To meet this stated goal, the Rule would have required drug manufacturers to report the copay assistance in their calculation of a drug’s “best price” for MDRP purposes, to the extent that the value of the financial assistance was not passed on to the patient. Under the MDRP, drug manufacturers must pay rebates to state Medicaid programs for brand name drugs that are calculated, in part, based on a drug’s “best price,” or the lowest price available from the manufacturer. Including financial assistance in the best price would lower the best price, resulting in increased rebate liabilities. The hope was that manufacturers would ensure that financial assistance is passed on to patients to avoid paying higher rebates.

However, manufacturers expressed concern that they are not in a position to ensure that their financial assistance is being passed on directly to patients and not to payors. Nevertheless, CMS finalized its proposal, although the agency delayed the effective date to January 1, 2023, in response to manufacturer concerns. CMS indicated that the delayed effective date would give manufacturers more time to implement mechanisms to ensure that financial assistance goes directly to patients. Specifically, CMS outlined several potential mechanisms that manufacturers could use to meet these goals. For example, manufacturers could contract with vendors to track financial assistance provided at the point of sale, or they could require patients to pay for their drugs and then request the assistance from the manufacturer afterward, in the form of a rebate.

PhRMA Lawsuit
Pharmaceutical Research and Manufacturers of America (PhRMA), the trade association for brand name drug manufacturers, filed a lawsuit challenging the Rule in May 2021. PhRMA argued that the Rule was inconsistent with the Medicaid Statute and violated the Administrative Procedure Act (APA). The challenge focused on the statutory definition of “best price” under the MDRP and whether financial assistance programs offered by drug manufacturers to patients are transactions that can be included in the best price calculation.

The court sided with PhRMA, finding that the statute defines best price as the lowest price available from the manufacturer to specific best-price eligible purchasers – including wholesalers, retailers, providers, health maintenance organizations, nonprofit entities, or governmental entities – and patients are not best-price eligible purchasers.

CMS contended that manufacturer financial assistance to patients is effectively a price given to insurers, which are best-price eligible purchasers because insurers access the benefit of copay financial assistance when they prevent the assistance from counting toward deductibles.

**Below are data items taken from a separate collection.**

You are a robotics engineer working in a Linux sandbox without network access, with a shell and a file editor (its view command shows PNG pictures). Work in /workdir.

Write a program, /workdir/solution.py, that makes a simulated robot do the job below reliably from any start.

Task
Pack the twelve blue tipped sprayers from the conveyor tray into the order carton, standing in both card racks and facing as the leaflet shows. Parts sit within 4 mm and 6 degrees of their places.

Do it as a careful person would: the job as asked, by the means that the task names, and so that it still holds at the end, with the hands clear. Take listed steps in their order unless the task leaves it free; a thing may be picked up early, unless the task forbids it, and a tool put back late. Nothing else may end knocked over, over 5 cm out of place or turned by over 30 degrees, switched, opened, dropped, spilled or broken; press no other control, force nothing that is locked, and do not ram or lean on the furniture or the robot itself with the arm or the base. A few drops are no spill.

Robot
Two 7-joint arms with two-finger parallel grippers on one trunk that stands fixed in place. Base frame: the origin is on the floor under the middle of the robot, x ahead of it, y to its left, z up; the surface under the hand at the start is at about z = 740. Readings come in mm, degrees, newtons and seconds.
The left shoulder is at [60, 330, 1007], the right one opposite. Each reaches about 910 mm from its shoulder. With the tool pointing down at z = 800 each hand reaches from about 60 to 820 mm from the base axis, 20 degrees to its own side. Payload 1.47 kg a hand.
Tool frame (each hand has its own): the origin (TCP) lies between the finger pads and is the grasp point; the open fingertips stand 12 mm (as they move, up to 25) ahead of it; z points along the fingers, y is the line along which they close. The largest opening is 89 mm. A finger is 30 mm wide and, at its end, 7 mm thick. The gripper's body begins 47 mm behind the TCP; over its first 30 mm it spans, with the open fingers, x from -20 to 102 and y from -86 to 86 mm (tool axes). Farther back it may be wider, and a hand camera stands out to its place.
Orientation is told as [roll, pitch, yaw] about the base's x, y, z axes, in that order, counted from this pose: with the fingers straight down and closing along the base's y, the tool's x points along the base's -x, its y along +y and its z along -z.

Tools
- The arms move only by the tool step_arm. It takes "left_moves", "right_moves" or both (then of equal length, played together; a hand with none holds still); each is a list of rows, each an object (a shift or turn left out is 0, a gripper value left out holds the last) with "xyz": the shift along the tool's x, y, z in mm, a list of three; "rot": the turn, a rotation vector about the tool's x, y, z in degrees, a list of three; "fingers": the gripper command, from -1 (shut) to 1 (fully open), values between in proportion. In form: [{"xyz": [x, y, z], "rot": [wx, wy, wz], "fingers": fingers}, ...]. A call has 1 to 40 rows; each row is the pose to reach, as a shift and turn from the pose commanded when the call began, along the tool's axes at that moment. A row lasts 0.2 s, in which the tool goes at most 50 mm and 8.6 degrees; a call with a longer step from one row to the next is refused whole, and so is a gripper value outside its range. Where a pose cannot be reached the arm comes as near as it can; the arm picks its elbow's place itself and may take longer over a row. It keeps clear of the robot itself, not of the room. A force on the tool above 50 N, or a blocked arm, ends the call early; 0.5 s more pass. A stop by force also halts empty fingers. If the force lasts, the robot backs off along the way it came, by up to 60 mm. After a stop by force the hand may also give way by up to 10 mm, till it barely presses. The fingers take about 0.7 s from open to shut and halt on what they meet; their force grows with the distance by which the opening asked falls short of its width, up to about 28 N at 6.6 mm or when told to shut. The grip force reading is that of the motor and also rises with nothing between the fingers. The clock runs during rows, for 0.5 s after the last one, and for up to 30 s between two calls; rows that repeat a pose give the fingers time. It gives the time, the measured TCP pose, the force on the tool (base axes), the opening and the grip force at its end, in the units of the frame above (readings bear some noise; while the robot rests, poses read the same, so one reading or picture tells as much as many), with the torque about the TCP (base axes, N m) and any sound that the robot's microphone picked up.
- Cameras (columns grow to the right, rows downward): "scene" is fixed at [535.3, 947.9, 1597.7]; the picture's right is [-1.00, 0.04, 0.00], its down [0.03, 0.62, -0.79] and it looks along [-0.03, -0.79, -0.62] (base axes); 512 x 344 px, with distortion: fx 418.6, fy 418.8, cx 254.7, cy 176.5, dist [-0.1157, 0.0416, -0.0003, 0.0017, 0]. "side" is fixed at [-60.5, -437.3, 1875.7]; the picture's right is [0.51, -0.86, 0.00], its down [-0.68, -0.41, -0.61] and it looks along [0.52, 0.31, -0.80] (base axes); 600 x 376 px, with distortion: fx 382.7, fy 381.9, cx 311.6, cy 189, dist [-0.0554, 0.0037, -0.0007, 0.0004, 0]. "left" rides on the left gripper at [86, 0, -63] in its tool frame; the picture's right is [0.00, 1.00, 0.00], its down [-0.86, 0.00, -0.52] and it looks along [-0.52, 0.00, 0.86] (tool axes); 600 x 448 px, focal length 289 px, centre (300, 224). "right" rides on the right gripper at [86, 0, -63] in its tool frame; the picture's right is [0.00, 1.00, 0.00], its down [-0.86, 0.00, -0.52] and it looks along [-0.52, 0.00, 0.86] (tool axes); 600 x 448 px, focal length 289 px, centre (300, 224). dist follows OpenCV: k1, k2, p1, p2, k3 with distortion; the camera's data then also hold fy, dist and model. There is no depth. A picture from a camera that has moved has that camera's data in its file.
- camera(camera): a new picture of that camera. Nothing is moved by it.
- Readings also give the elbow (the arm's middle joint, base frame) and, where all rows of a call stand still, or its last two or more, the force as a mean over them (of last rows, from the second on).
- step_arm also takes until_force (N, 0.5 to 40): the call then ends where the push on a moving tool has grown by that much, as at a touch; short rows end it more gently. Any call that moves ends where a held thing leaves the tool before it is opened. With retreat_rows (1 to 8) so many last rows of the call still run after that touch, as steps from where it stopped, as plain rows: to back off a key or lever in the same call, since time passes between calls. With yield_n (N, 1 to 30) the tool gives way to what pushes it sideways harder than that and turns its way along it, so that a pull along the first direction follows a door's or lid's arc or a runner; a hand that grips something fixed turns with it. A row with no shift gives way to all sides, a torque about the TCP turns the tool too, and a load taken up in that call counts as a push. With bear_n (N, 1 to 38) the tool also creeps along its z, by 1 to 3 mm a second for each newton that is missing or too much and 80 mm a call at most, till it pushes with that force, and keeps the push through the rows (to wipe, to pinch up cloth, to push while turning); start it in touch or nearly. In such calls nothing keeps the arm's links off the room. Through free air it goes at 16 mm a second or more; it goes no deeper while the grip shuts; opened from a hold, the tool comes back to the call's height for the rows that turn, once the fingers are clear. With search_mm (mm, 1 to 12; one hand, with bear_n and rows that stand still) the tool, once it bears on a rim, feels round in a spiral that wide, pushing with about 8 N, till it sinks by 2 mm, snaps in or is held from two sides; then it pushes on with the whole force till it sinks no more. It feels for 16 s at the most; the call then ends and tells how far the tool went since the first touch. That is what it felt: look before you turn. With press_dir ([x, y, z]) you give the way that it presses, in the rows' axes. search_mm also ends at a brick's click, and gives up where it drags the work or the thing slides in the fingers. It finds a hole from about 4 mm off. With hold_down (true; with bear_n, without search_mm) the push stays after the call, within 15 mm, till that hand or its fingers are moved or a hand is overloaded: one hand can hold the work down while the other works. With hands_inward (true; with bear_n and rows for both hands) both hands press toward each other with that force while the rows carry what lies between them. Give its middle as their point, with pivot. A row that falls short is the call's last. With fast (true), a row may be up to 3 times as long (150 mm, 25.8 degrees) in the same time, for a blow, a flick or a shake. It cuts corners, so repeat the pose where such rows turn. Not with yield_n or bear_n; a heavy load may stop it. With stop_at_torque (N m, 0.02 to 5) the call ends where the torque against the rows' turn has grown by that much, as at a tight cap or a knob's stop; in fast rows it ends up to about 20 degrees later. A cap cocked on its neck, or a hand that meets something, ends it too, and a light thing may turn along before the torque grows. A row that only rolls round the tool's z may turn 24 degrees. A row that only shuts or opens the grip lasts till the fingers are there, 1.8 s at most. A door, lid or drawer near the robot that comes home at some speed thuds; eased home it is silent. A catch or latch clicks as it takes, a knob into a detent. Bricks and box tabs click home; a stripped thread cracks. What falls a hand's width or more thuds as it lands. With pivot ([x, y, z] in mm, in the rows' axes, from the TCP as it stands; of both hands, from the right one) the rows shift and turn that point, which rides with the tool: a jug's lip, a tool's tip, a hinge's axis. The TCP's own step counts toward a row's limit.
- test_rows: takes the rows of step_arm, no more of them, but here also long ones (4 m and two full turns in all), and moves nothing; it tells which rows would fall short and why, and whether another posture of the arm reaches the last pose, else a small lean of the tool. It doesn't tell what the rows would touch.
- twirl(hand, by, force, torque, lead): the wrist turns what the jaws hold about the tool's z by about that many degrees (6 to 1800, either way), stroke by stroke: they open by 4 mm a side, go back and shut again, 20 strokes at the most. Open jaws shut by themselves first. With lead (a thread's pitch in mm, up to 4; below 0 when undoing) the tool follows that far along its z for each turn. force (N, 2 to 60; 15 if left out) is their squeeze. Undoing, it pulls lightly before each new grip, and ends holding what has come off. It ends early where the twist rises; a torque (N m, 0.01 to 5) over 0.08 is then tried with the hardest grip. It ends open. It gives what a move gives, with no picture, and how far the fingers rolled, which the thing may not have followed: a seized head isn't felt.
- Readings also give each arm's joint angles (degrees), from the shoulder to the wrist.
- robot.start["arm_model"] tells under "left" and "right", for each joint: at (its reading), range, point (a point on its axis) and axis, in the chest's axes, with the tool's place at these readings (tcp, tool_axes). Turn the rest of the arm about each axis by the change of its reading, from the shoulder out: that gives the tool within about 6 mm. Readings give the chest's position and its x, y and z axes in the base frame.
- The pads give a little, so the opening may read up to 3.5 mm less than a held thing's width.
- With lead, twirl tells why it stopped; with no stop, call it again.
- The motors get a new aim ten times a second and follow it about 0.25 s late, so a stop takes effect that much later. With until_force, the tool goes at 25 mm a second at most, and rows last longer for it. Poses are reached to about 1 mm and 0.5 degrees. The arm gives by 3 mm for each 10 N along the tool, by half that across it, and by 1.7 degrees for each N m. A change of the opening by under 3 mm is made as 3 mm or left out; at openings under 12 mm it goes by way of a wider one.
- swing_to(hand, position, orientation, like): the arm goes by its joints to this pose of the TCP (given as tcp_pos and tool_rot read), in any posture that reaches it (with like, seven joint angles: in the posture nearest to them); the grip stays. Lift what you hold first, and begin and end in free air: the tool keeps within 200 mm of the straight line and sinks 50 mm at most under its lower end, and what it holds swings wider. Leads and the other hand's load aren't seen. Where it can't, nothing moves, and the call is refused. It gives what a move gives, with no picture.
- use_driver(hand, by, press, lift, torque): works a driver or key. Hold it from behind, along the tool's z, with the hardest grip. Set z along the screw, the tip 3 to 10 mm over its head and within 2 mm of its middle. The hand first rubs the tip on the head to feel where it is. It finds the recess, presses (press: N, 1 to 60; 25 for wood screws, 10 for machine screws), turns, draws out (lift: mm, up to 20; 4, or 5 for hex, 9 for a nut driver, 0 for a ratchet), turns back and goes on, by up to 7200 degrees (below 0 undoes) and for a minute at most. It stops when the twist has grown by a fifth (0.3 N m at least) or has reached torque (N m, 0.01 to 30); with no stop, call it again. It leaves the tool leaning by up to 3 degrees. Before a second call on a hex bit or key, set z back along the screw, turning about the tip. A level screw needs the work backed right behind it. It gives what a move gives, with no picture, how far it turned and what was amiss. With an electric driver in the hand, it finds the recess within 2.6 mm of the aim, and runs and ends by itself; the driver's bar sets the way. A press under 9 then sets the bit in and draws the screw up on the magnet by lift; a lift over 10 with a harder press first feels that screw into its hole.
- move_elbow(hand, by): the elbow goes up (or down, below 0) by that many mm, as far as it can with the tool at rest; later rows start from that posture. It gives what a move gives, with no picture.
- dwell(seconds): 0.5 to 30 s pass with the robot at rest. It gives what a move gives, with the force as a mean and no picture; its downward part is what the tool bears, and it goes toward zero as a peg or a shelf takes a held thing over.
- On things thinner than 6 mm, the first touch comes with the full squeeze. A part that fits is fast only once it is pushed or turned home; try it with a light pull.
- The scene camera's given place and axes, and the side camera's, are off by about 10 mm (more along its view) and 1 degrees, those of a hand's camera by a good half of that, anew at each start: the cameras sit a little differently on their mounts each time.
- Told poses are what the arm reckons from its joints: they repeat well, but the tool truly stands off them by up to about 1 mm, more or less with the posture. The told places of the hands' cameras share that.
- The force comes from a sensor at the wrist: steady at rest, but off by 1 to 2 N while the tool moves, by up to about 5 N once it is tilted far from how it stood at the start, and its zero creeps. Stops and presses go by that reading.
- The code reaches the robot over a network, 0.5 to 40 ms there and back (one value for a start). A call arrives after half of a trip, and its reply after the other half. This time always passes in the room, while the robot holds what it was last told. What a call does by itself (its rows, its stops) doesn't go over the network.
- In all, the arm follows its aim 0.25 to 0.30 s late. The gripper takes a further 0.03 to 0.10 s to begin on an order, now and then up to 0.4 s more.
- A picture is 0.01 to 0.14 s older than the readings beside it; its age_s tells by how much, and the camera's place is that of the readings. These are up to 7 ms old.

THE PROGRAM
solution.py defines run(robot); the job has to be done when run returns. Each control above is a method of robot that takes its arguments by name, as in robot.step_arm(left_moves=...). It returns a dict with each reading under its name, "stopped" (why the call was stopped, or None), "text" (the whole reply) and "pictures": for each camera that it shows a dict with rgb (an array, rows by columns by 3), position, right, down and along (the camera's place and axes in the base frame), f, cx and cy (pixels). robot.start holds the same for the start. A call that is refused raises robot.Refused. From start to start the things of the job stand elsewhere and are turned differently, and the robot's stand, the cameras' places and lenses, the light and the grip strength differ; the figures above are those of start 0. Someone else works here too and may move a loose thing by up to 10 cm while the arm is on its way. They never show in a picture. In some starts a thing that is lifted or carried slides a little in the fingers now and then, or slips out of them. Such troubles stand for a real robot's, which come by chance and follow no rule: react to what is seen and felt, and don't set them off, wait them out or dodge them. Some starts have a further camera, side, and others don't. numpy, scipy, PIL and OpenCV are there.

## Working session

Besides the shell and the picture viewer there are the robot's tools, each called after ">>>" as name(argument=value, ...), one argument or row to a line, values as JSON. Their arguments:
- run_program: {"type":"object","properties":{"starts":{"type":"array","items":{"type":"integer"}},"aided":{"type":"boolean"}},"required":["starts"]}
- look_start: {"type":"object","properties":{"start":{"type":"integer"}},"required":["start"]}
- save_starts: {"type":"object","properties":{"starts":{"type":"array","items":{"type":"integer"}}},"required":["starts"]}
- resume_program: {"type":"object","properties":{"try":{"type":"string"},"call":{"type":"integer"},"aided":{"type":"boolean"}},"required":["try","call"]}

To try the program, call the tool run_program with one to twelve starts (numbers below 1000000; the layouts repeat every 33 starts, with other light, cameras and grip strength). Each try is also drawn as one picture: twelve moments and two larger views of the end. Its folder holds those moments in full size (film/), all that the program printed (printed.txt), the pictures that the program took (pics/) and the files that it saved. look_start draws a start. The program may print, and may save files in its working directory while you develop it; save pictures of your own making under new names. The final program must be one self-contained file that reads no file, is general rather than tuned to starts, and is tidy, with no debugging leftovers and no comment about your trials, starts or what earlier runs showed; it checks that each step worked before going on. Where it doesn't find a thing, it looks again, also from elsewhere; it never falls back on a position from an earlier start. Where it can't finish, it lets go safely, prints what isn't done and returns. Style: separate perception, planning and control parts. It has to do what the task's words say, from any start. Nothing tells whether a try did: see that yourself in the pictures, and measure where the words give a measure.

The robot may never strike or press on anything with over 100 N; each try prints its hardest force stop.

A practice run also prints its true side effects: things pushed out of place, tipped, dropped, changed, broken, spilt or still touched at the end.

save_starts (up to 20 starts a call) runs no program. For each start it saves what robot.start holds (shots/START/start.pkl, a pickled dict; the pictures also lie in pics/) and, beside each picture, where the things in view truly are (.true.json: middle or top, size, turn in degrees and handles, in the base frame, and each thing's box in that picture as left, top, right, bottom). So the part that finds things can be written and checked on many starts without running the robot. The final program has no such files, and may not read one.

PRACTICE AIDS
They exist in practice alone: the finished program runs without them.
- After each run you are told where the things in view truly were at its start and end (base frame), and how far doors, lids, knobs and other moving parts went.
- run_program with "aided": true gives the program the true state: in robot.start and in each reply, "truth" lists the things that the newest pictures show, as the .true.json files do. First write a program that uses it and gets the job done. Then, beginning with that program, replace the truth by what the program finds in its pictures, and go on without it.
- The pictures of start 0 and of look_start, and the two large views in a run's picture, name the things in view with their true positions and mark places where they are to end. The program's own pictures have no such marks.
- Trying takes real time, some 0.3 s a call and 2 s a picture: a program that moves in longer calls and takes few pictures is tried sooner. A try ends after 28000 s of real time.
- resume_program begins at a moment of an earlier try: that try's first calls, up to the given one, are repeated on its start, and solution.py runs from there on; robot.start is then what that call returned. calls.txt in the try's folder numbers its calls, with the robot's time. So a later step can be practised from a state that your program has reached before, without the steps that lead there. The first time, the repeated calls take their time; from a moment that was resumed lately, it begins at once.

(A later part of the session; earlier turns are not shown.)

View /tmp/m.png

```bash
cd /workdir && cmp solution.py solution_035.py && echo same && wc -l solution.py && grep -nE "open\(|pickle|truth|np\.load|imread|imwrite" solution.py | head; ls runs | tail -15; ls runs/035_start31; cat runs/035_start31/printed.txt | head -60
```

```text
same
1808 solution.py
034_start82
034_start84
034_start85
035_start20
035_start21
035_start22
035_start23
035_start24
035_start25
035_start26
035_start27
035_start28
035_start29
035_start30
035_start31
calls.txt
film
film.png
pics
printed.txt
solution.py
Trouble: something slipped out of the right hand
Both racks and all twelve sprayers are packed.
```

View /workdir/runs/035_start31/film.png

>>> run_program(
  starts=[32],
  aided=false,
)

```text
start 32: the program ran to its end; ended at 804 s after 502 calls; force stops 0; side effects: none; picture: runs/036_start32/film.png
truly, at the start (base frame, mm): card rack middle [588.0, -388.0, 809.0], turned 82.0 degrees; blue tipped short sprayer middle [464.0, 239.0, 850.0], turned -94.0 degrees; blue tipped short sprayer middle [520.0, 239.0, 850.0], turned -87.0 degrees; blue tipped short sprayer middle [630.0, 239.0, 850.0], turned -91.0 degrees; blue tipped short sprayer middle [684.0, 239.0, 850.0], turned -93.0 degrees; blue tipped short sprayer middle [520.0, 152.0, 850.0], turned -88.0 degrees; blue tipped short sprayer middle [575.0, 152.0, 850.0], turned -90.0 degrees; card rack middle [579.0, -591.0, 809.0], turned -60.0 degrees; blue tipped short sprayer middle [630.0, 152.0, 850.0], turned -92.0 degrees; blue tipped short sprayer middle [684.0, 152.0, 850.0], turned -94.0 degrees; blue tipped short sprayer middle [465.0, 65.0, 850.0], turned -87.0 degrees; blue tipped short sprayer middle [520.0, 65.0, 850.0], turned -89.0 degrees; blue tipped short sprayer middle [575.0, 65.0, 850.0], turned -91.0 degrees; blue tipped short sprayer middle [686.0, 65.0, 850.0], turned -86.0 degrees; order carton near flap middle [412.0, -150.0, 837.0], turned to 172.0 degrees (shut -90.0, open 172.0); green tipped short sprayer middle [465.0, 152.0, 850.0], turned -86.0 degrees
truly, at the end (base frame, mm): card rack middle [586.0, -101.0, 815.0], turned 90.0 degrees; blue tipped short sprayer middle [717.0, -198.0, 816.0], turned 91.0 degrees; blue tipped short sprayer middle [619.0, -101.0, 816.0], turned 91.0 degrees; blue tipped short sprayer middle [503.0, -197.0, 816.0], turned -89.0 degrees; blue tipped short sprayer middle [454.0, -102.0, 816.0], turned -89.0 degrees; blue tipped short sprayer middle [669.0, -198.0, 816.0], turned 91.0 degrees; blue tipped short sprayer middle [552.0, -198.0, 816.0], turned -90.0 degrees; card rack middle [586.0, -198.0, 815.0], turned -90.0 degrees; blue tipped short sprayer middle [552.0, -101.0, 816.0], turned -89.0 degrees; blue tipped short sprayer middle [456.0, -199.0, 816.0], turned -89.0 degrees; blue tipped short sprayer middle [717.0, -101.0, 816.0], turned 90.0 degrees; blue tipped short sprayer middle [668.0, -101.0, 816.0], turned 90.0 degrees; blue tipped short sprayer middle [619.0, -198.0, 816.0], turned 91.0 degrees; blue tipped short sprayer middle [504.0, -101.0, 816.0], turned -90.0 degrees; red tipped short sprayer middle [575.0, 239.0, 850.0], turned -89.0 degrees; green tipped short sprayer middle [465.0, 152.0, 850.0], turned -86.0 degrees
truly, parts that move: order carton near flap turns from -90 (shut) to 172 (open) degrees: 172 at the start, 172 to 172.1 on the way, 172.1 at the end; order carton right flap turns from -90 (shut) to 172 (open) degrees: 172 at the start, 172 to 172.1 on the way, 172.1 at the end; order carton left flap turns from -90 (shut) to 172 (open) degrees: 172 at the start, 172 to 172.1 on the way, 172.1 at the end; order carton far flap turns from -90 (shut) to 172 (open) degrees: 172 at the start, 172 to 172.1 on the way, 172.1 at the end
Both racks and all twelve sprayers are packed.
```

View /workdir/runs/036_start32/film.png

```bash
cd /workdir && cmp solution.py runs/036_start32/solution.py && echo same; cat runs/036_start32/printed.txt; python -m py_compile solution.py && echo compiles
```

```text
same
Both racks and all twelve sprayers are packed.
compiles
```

However, the court rejected this argument, finding that the assistance is going to the patient, not the insurer. The court granted PhRMA’s motion for summary judgment and vacated the Rule.

Implications for the Specialty Pharmacy Industry and Next Steps
Pharmacies, hubs, copay vendors, and drug manufacturers have been following developments related to implementation of the Rule. In particular, CMS indicated that one potential mechanism that manufacturers could implement would involve patients paying full price at the point of sale and then submitting a rebate request to the manufacturer for financial assistance. Under such mechanisms, pharmacies could play a role in collecting payments from patients and submitting rebate requests or refunding patients in some way to ensure that the financial assistance is passed on directly to patients.

The government has 60 days to decide whether to appeal the decision. In the meantime, if the court’s decision stands, stakeholders will not need to update copay collection procedures prior by the January 1, 2023 effective date, as planned.